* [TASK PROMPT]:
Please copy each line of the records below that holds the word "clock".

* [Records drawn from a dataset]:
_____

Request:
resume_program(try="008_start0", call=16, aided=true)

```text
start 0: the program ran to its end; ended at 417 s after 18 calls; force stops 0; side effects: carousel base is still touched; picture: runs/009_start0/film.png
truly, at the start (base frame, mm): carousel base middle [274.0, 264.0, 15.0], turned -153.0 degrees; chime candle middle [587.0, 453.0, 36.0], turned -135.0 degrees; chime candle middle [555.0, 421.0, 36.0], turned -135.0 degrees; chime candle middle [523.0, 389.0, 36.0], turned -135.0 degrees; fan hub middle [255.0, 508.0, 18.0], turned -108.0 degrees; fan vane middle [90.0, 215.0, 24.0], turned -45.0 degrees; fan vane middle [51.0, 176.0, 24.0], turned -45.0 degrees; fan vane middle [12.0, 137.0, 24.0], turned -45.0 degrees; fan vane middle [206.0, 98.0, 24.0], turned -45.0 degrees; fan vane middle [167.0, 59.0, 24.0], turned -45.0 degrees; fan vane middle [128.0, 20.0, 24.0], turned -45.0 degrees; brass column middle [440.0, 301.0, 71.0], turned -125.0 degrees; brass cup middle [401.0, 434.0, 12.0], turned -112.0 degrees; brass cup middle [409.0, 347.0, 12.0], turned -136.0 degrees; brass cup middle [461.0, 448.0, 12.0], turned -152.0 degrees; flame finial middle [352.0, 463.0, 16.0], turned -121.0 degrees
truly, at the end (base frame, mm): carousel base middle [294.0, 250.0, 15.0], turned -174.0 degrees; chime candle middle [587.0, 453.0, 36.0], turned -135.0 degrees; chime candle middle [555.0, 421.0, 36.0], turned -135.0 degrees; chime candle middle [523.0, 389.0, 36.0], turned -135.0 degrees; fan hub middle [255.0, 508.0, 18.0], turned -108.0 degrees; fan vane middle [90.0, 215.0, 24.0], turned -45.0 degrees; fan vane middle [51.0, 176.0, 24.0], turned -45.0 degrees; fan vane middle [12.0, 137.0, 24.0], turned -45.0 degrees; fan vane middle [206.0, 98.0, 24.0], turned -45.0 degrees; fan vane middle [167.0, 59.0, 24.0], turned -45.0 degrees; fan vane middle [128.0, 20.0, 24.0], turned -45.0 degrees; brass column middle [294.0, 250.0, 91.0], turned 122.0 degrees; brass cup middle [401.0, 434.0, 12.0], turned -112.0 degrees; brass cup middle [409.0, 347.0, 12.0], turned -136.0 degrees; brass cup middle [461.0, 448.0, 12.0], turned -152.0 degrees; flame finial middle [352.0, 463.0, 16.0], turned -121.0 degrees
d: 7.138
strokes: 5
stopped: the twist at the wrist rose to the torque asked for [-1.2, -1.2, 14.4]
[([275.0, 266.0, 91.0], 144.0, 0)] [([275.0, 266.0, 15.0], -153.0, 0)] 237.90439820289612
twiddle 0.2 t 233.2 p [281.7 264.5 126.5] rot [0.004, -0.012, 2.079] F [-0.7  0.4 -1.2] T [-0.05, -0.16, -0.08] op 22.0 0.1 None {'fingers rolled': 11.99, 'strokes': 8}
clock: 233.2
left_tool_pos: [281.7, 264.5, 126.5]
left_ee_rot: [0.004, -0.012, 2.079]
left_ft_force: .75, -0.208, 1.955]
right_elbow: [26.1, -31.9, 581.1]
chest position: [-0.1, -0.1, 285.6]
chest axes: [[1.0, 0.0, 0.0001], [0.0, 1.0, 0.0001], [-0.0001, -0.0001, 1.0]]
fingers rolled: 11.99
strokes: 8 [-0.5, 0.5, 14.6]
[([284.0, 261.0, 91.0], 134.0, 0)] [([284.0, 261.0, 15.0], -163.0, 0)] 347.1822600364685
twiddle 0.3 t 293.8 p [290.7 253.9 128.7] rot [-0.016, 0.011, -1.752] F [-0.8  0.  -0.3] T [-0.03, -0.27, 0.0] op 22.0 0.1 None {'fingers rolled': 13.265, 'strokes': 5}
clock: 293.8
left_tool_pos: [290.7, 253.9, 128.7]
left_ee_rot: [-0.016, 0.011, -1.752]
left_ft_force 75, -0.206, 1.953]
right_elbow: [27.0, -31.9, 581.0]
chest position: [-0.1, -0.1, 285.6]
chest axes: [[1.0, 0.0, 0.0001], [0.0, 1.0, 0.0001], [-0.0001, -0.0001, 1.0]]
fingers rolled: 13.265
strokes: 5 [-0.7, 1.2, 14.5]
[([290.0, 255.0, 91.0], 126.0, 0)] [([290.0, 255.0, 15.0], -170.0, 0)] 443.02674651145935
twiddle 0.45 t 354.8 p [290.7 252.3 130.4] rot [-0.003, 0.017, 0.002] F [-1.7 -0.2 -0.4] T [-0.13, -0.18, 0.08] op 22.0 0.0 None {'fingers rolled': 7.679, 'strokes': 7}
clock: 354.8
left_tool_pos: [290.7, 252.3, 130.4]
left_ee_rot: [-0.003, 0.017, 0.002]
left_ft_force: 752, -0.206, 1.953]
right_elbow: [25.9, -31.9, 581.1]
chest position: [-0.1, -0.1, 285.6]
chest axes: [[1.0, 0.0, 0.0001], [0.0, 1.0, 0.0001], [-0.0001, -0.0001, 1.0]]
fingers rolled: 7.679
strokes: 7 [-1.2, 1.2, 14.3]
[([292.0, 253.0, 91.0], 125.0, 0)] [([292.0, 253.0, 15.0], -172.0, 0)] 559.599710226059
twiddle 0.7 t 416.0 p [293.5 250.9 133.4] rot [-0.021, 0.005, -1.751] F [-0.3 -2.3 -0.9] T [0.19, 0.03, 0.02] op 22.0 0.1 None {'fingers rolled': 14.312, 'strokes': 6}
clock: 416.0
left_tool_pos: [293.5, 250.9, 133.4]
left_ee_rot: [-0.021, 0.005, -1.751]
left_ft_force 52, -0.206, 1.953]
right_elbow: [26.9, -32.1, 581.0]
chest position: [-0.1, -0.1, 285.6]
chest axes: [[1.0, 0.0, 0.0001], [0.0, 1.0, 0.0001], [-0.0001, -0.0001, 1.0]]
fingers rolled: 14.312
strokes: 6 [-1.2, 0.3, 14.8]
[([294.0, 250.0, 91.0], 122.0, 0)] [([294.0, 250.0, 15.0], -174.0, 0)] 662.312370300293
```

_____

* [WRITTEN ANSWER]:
clock: 233.2
clock: 293.8
clock: 354.8
clock: 416.0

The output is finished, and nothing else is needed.